Saturday, May 12, 2007

Irish peace

A historic agreement took place this week in Northern Ireland between the republican party Sinn Fein, led by Martin McGuiness, and the loyalist Democratic Unionist Party, led by Ian Paisley. They both accepted a compromise that allowed devolution of sovereignty from the British Parliament in London to the Northern Ireland Parliament at Stormont. It was amazing to see these two former staunch enemies sitting side by side and smiling.

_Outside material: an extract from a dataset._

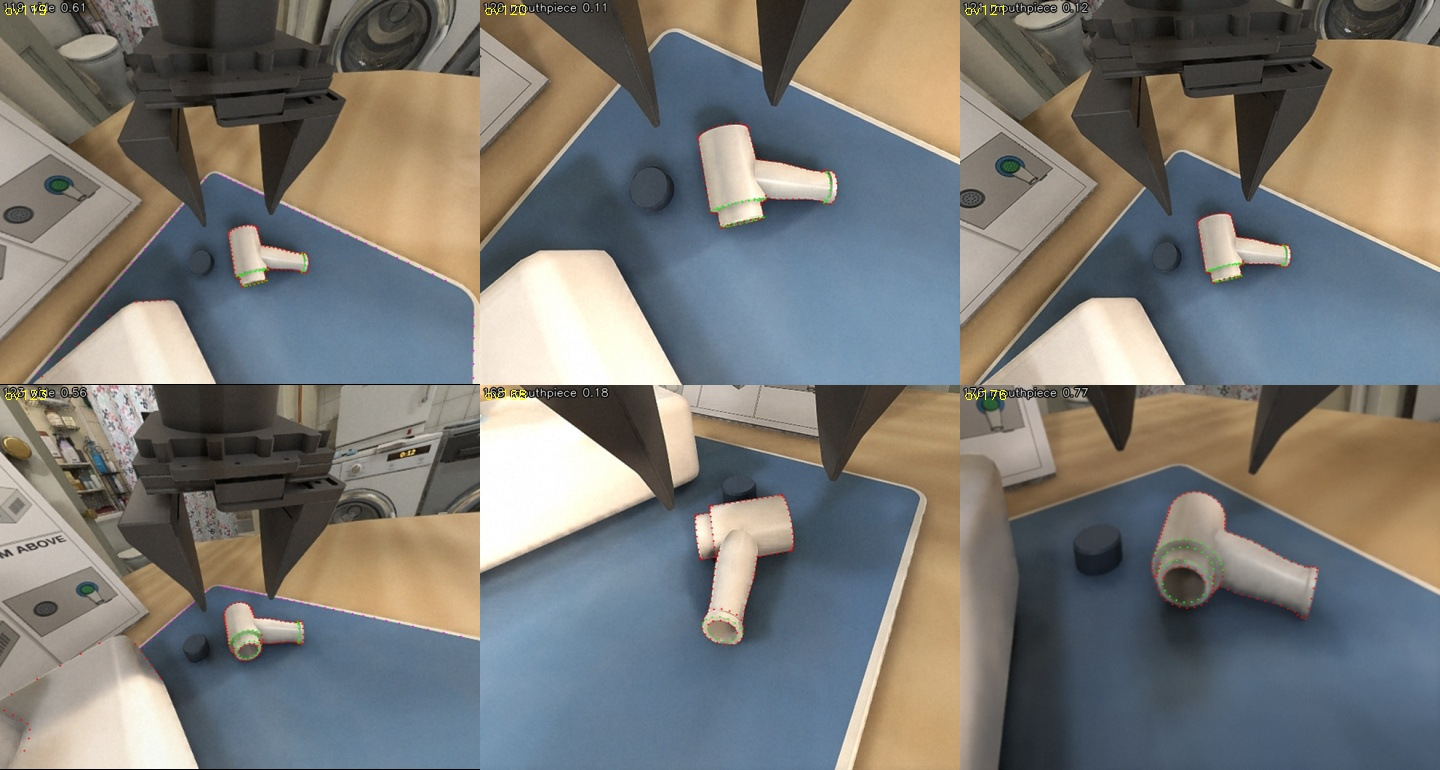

Although this is not the final end of the Irish conflict, it marks the first peaceful resolution of the struggle for Irish freedom that has taken 90 years from the Easter uprising of 1916 to 2007. The agreement this week resulted from the Good Friday agreement of 1998 that first required the IRA to lay down their weapons and the DUP accepted a role for the Irish Republic in the development of Northern Ireland, while it remains a part of the UK. Now a new era of peaceful development can begin. This agreement owes a lot to the persistance of PM Blair and is an appropriate success for him on his retirement.
A suitable background to the acknowledgement of this process is the recent movie "The wind that shakes the barley," which is an authentic dramatic documentary of the terrible path of Irish history. This shows the brutality of the English and the tragic civil war that engulfed Ireland after the agreement to form the Irish Free State in 1922 was rejected by a large proportion of the IRA. The internecine conflict that followed persisted until 1937 when the sovereign Republic of Ireland (Eire) was formed, and "the troubles" engulfed Northern Ireland in the 1960s-80s so that any peaceful agreement seemed impossible. Now not only is Ireland finally at peace, but it is also very prosperous, having gone from being a backward agrarian society to a modern affluent culture in a very short time.
Those of us who have supported the existence of the sovereign Jewish State of Israel can take some comfort from the Irish example. But, here we have several major complications, first, we are surrounded by a phalanx of Arab/Muslim countries that support the other side (it would be as if an alliance of Catholic countries supported the Irish Catholics). Second, the nature of Islam makes the conflict here well nigh intractable. Finally, the Palestinian side is split between many factions and the moderates are very much a minority. In fact, on Thursday FM Tzipi Livni met in Cairo with the Egyptian and Jordanian FMs who presented the Arab/Saudi peace plan initiative. However, one hopes she told them that the plan as it stands, a take it or leave it dictate by the Arabs, is unacceptable to Israel, particularly with the clauses of "right of return" and withdrawal to the pre-June 1967 lines included.
While no suitable compromise appears on the horizon now for the Israel-Palestine conflict, and although we are threatened by another round of warfare by Iran and its proxies, the Irish agreement gives hope that in time even a tortuous conflict such as ours can be resolved.